33. Nepal. “Remember that old Bob Seger song “Kathmandu”? Well, we learned that it’s not as easy to get to as he says! We had just finished a grueling 3-week trip through India, and wanted to finish up by going to Nepal. We bought our plane tickets and got the visas, but when we arrived at the Delhi airport, we were told that Nepal had closed overnight! Yep, the whole country! There was a transportation dispute and we were not allowed to enter Nepal. So we vowed to try again a few years later … and we got in.

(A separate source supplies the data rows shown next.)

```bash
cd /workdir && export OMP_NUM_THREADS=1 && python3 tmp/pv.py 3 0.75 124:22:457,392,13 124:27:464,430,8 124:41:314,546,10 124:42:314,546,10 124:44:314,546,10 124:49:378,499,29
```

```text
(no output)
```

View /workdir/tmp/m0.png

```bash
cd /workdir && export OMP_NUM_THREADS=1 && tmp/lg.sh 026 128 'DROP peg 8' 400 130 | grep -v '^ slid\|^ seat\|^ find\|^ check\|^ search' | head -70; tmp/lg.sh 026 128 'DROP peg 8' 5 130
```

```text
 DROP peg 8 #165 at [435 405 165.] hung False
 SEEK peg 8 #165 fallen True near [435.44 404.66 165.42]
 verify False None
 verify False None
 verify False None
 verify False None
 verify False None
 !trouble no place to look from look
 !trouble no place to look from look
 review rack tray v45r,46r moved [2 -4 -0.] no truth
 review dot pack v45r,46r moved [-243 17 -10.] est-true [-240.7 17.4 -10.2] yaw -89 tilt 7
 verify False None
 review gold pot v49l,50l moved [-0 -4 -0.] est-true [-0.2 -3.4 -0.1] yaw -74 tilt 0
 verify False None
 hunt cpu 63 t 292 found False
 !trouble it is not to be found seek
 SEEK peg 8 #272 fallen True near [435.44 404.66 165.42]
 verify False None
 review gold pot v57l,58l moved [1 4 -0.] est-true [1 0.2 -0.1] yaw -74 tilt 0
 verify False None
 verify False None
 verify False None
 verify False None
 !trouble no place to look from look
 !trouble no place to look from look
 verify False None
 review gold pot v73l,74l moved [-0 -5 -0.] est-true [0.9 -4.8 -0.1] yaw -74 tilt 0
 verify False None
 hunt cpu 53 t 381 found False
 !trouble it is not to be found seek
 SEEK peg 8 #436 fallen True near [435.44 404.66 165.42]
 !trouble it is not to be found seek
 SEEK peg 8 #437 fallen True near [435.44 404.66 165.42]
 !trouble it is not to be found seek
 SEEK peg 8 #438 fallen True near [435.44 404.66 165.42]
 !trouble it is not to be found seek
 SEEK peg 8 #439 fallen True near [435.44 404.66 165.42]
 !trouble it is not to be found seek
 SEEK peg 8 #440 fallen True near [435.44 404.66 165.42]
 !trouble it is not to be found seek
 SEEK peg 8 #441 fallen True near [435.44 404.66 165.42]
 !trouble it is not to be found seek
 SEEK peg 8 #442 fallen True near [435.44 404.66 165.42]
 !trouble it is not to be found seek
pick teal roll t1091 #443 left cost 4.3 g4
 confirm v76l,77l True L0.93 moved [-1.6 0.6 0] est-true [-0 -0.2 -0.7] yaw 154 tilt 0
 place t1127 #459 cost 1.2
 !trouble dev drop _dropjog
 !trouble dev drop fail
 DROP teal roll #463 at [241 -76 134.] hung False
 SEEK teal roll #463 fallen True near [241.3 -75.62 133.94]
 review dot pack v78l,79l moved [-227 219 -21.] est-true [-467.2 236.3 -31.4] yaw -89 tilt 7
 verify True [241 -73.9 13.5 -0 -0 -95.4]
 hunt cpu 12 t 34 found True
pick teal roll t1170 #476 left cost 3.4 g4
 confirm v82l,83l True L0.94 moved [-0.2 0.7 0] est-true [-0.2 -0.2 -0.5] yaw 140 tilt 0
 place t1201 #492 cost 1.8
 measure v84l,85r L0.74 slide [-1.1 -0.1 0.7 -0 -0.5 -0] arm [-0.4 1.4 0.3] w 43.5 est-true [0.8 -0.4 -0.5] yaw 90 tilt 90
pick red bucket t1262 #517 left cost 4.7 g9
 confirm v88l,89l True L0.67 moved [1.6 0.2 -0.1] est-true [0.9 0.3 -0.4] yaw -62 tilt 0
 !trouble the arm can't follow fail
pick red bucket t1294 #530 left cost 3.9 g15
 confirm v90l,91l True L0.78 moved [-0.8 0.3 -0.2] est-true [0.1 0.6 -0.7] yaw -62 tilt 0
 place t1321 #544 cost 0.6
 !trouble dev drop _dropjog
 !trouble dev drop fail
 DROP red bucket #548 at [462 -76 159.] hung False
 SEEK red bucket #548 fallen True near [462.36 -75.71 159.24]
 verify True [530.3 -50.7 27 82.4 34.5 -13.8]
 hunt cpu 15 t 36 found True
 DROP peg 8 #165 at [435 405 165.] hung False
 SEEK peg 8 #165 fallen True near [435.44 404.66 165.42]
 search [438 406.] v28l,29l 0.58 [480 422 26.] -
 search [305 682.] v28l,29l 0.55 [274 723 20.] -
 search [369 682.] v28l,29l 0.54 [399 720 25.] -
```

We found it to be a strangely magical place, ideal for intrepid spirits and hardy souls.” ~Terri

34. Netherlands. “While living in Amsterdam we visited Keukenhof (Dutch for “kitchen garden”) in Lisse. This tongue-in-cheek name is for a floral paradise that is the world’s largest flower garden. They plant 7 million flower bulbs annually. I didn’t want to leave!” ~Terri

35. Norway. “We celebrated my birthday in Bergen on the west coast and had a great time. When we traveled there, it was one of the most expensive places we had been. We stayed in the Seaman’s Home (as in the YMCA, except for old salts … really) in Oslo, which pegged the Weirdometer.” ~James

36. Peru. Machu Picchu was on our bucket list for years … and we finally made it. Hiking around the site was magical, and it really is as picturesque as the postcards. Other marvelous memories are the colonial town of Cusco, our cozy hotel room with a fireplace to ward off the mountain cold, and our first exposure to whole, roasted guinea pigs sold by street vendors (imagine huge, hairless rats). Our favorite T-shirt sighting was “Do you want fries with that guinea pig?”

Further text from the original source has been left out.